Published online by Cambridge University Press: 27 March 2010
A historian's opinion of the Revolution's economic consequences is frequently forged from the archival material he or she has to rely on. To a historian interested in trade, the dramatic fall in activity after 1789 in ports like Bordeaux and Marseille speaks of economic decay and Revolutionary failure. On the basis of such evidence, Alfred Cobban in The Social Interpretation of the French Revolution gave a scathing review of the economic consequences of 1789. But for a historian who focuses on agriculture, the quiet that fell on the countryside after 1800 speaks of an end to the long-running tensions that had plagued the eighteenth century. To be sure, the post-1789 countryside was no Eden, but landowners were now able to go about their business unencumbered by the tangle of property rights that had been the hallmark of the Old Regime.

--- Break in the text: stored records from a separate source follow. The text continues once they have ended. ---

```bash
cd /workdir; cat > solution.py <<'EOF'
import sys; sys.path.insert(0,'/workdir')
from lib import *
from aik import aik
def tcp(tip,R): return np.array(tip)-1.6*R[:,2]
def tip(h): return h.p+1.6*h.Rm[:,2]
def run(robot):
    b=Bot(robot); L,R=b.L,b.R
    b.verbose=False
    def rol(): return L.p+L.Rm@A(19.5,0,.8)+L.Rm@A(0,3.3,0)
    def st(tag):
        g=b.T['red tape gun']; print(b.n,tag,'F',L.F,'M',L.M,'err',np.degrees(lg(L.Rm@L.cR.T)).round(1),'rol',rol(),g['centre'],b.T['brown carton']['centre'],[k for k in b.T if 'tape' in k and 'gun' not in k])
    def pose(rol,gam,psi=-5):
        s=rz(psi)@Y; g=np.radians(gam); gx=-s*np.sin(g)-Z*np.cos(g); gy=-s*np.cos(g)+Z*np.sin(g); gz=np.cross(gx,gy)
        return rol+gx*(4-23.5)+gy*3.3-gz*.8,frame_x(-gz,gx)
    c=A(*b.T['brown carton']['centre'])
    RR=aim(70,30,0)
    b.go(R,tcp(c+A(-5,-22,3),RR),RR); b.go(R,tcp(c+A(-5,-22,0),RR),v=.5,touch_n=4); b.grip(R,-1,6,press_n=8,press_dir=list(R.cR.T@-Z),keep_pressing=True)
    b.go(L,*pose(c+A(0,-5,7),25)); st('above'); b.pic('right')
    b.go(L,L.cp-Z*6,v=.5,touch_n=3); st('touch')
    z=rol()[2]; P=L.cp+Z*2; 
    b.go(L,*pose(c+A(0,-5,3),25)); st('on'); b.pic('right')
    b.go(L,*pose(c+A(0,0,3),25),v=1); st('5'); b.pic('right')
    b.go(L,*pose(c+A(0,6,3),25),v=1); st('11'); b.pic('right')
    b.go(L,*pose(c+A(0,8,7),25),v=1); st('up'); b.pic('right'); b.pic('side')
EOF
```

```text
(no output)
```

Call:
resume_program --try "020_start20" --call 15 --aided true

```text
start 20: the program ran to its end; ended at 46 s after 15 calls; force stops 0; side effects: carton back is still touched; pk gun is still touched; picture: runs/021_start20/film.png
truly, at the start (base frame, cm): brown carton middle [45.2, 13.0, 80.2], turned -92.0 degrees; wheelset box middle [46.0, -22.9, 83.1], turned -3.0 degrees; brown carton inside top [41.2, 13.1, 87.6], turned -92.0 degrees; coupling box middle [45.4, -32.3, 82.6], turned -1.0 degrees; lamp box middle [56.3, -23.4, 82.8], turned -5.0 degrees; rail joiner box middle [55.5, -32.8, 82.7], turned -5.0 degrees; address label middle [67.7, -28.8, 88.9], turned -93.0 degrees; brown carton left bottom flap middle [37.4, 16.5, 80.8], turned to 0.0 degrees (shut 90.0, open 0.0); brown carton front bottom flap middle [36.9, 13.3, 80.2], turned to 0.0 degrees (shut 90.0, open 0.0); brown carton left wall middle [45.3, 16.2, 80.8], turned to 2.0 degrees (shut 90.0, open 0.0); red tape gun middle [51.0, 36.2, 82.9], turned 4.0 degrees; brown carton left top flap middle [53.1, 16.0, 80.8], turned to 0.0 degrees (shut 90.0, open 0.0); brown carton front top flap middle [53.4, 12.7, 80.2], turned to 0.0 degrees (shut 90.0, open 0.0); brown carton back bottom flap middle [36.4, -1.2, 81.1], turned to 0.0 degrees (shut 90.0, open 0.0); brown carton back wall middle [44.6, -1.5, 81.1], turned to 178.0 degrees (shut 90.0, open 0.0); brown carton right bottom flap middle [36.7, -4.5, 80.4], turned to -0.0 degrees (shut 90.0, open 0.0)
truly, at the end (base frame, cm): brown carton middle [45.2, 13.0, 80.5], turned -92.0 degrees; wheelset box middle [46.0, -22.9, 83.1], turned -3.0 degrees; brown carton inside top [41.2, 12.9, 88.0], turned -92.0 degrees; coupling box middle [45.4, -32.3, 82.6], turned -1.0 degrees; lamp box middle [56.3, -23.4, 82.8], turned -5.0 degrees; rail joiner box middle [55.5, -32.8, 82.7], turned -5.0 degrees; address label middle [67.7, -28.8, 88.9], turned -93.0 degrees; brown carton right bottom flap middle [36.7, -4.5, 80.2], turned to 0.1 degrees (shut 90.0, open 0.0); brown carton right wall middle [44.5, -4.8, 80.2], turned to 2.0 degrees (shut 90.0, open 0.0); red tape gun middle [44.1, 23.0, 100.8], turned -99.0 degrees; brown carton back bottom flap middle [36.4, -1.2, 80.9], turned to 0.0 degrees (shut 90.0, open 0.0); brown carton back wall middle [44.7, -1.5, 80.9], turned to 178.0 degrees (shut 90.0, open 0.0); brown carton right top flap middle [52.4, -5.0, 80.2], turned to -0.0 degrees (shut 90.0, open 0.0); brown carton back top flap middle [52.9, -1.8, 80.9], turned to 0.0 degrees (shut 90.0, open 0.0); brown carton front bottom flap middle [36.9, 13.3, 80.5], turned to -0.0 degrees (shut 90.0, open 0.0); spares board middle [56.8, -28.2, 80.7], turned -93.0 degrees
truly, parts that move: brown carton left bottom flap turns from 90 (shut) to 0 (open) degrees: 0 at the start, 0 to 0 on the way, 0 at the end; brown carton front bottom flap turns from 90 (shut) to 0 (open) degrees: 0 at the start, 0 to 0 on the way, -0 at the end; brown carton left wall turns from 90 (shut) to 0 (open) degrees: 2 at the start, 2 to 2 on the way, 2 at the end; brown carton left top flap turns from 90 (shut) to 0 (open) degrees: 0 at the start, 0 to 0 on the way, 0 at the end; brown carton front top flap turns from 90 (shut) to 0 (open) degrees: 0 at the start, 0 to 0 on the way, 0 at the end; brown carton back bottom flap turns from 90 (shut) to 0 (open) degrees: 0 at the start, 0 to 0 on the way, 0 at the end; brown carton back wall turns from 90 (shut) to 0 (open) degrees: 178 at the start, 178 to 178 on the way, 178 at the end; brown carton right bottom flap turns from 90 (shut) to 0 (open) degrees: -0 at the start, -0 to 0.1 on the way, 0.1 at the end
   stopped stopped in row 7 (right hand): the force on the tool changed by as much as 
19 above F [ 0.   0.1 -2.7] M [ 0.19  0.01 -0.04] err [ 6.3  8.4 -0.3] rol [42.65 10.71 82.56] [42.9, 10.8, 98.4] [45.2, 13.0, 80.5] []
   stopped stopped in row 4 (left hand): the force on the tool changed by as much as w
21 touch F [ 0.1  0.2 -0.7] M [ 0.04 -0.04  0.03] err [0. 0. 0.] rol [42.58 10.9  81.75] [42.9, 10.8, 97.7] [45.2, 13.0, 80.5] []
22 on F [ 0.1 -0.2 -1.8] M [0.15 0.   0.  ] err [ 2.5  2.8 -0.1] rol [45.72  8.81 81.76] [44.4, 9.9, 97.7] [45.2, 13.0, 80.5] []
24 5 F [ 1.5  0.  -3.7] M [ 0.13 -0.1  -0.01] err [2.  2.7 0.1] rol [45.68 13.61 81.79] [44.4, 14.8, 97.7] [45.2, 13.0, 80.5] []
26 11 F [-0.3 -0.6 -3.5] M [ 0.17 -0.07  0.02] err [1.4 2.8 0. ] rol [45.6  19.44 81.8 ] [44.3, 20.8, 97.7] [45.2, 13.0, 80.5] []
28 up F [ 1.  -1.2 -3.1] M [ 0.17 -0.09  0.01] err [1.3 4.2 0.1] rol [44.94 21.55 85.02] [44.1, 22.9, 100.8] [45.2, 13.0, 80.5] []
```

Cobban focused on the short run to understand whether the Revolution had improved the lot of those who had witnessed it. For the immediate post-Revolutionary period, his conclusions seem valid: “France was worse off in 1815 than she had been in 1789.” In this book, however, the focus has been on the long run. From this perspective, it seems just as clear that the French economy improved as a result of Revolutionary reform. Cobban's conclusion, after all, was derived from the implicit assumption that all the economic tragedies that unfolded between 1789 and 1815 were direct consequences of the Revolution. Yet any short-run evaluation of the Revolution is saddled with the problem of assigning the cost of the wars that raged between 1792 and 1815.